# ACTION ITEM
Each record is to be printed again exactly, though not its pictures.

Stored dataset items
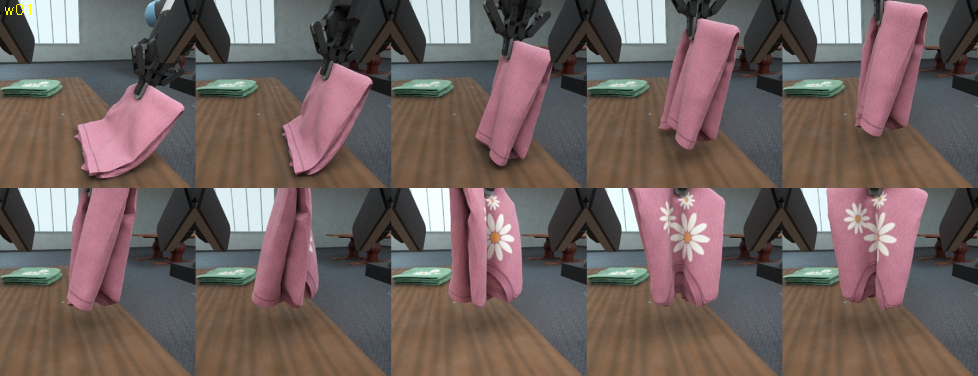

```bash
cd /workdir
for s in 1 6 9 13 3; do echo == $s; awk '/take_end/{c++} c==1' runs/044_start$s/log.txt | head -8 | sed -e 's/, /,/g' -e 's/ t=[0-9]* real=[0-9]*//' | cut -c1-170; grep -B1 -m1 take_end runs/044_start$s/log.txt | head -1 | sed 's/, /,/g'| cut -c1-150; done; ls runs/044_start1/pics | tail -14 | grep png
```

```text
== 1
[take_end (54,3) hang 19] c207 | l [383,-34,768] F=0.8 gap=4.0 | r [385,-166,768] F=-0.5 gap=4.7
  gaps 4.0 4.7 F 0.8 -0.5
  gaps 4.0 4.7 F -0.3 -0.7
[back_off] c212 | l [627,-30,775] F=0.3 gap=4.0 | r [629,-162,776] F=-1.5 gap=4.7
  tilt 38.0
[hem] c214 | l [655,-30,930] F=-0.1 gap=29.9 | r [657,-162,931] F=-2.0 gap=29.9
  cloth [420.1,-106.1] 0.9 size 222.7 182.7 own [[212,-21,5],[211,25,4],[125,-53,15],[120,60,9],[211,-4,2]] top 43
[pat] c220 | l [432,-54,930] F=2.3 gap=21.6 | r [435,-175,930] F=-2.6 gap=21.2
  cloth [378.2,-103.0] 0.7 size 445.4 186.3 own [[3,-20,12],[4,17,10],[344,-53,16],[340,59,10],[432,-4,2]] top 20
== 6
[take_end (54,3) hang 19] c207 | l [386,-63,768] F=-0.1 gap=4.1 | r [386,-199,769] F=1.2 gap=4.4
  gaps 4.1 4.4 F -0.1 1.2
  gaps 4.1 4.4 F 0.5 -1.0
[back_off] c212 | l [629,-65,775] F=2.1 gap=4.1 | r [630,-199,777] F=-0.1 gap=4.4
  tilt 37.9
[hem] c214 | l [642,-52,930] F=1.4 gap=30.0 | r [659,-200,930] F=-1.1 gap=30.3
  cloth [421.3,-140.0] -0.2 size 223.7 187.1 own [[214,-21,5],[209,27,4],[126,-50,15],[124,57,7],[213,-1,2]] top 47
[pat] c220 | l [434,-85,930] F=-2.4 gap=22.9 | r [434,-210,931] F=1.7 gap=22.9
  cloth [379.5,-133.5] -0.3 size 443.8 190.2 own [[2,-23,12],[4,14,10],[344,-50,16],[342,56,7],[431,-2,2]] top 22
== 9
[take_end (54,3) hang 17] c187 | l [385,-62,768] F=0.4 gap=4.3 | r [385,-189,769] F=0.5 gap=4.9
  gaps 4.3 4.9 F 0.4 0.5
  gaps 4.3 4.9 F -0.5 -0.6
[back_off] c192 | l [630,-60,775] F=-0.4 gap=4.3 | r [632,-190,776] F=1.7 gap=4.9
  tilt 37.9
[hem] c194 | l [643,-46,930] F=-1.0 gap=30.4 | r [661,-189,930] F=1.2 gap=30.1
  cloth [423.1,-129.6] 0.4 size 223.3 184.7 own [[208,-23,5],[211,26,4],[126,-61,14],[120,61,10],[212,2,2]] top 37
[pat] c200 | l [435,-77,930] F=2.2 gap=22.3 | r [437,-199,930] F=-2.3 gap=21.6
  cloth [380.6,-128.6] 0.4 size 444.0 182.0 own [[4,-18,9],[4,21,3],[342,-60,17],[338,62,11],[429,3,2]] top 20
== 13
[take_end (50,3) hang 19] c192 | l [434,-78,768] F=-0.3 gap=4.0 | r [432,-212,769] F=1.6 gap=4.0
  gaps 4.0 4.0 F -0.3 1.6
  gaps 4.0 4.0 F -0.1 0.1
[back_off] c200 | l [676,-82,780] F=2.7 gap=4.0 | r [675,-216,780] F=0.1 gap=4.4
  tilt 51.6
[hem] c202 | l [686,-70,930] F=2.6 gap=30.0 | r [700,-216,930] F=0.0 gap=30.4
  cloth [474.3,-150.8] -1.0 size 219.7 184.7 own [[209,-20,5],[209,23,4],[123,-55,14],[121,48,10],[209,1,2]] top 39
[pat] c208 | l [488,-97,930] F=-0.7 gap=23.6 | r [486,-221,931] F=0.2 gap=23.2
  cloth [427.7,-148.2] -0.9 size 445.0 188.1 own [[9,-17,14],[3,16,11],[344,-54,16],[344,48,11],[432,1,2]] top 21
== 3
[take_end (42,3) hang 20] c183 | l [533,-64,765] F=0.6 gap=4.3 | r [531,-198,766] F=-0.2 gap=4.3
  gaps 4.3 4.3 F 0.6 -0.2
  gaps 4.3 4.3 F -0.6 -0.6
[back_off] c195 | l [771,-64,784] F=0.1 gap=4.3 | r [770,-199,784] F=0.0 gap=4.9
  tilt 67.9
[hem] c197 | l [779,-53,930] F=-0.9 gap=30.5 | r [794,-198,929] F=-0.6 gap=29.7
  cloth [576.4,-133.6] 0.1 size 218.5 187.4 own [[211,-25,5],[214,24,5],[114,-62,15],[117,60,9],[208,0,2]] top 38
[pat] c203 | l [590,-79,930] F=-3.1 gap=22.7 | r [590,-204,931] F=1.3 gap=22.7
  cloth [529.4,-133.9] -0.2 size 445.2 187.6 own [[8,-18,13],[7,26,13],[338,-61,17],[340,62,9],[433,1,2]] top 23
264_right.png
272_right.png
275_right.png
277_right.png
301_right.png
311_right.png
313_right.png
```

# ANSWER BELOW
```bash
cd /workdir
for s in 1 6 9 13 3; do echo == $s; awk '/take_end/{c++} c==1' runs/044_start$s/log.txt | head -8 | sed -e 's/, /,/g' -e 's/ t=[0-9]* real=[0-9]*//' | cut -c1-170; grep -B1 -m1 take_end runs/044_start$s/log.txt | head -1 | sed 's/, /,/g'| cut -c1-150; done; ls runs/044_start1/pics | tail -14 | grep png
```

```text
== 1
[take_end (54,3) hang 19] c207 | l [383,-34,768] F=0.8 gap=4.0 | r [385,-166,768] F=-0.5 gap=4.7
  gaps 4.0 4.7 F 0.8 -0.5
  gaps 4.0 4.7 F -0.3 -0.7
[back_off] c212 | l [627,-30,775] F=0.3 gap=4.0 | r [629,-162,776] F=-1.5 gap=4.7
  tilt 38.0
[hem] c214 | l [655,-30,930] F=-0.1 gap=29.9 | r [657,-162,931] F=-2.0 gap=29.9
  cloth [420.1,-106.1] 0.9 size 222.7 182.7 own [[212,-21,5],[211,25,4],[125,-53,15],[120,60,9],[211,-4,2]] top 43
[pat] c220 | l [432,-54,930] F=2.3 gap=21.6 | r [435,-175,930] F=-2.6 gap=21.2
  cloth [378.2,-103.0] 0.7 size 445.4 186.3 own [[3,-20,12],[4,17,10],[344,-53,16],[340,59,10],[432,-4,2]] top 20
== 6
[take_end (54,3) hang 19] c207 | l [386,-63,768] F=-0.1 gap=4.1 | r [386,-199,769] F=1.2 gap=4.4
  gaps 4.1 4.4 F -0.1 1.2
  gaps 4.1 4.4 F 0.5 -1.0
[back_off] c212 | l [629,-65,775] F=2.1 gap=4.1 | r [630,-199,777] F=-0.1 gap=4.4
  tilt 37.9
[hem] c214 | l [642,-52,930] F=1.4 gap=30.0 | r [659,-200,930] F=-1.1 gap=30.3
  cloth [421.3,-140.0] -0.2 size 223.7 187.1 own [[214,-21,5],[209,27,4],[126,-50,15],[124,57,7],[213,-1,2]] top 47
[pat] c220 | l [434,-85,930] F=-2.4 gap=22.9 | r [434,-210,931] F=1.7 gap=22.9
  cloth [379.5,-133.5] -0.3 size 443.8 190.2 own [[2,-23,12],[4,14,10],[344,-50,16],[342,56,7],[431,-2,2]] top 22
== 9
[take_end (54,3) hang 17] c187 | l [385,-62,768] F=0.4 gap=4.3 | r [385,-189,769] F=0.5 gap=4.9
  gaps 4.3 4.9 F 0.4 0.5
  gaps 4.3 4.9 F -0.5 -0.6
[back_off] c192 | l [630,-60,775] F=-0.4 gap=4.3 | r [632,-190,776] F=1.7 gap=4.9
  tilt 37.9
[hem] c194 | l [643,-46,930] F=-1.0 gap=30.4 | r [661,-189,930] F=1.2 gap=30.1
  cloth [423.1,-129.6] 0.4 size 223.3 184.7 own [[208,-23,5],[211,26,4],[126,-61,14],[120,61,10],[212,2,2]] top 37
[pat] c200 | l [435,-77,930] F=2.2 gap=22.3 | r [437,-199,930] F=-2.3 gap=21.6
  cloth [380.6,-128.6] 0.4 size 444.0 182.0 own [[4,-18,9],[4,21,3],[342,-60,17],[338,62,11],[429,3,2]] top 20
== 13
[take_end (50,3) hang 19] c192 | l [434,-78,768] F=-0.3 gap=4.0 | r [432,-212,769] F=1.6 gap=4.0
  gaps 4.0 4.0 F -0.3 1.6
  gaps 4.0 4.0 F -0.1 0.1
[back_off] c200 | l [676,-82,780] F=2.7 gap=4.0 | r [675,-216,780] F=0.1 gap=4.4
  tilt 51.6
[hem] c202 | l [686,-70,930] F=2.6 gap=30.0 | r [700,-216,930] F=0.0 gap=30.4
  cloth [474.3,-150.8] -1.0 size 219.7 184.7 own [[209,-20,5],[209,23,4],[123,-55,14],[121,48,10],[209,1,2]] top 39
[pat] c208 | l [488,-97,930] F=-0.7 gap=23.6 | r [486,-221,931] F=0.2 gap=23.2
  cloth [427.7,-148.2] -0.9 size 445.0 188.1 own [[9,-17,14],[3,16,11],[344,-54,16],[344,48,11],[432,1,2]] top 21
== 3
[take_end (42,3) hang 20] c183 | l [533,-64,765] F=0.6 gap=4.3 | r [531,-198,766] F=-0.2 gap=4.3
  gaps 4.3 4.3 F 0.6 -0.2
  gaps 4.3 4.3 F -0.6 -0.6
[back_off] c195 | l [771,-64,784] F=0.1 gap=4.3 | r [770,-199,784] F=0.0 gap=4.9
  tilt 67.9
[hem] c197 | l [779,-53,930] F=-0.9 gap=30.5 | r [794,-198,929] F=-0.6 gap=29.7
  cloth [576.4,-133.6] 0.1 size 218.5 187.4 own [[211,-25,5],[214,24,5],[114,-62,15],[117,60,9],[208,0,2]] top 38
[pat] c203 | l [590,-79,930] F=-3.1 gap=22.7 | r [590,-204,931] F=1.3 gap=22.7
  cloth [529.4,-133.9] -0.2 size 445.2 187.6 own [[8,-18,13],[7,26,13],[338,-61,17],[340,62,9],[433,1,2]] top 23
264_right.png
272_right.png
275_right.png
277_right.png
301_right.png
311_right.png
313_right.png
```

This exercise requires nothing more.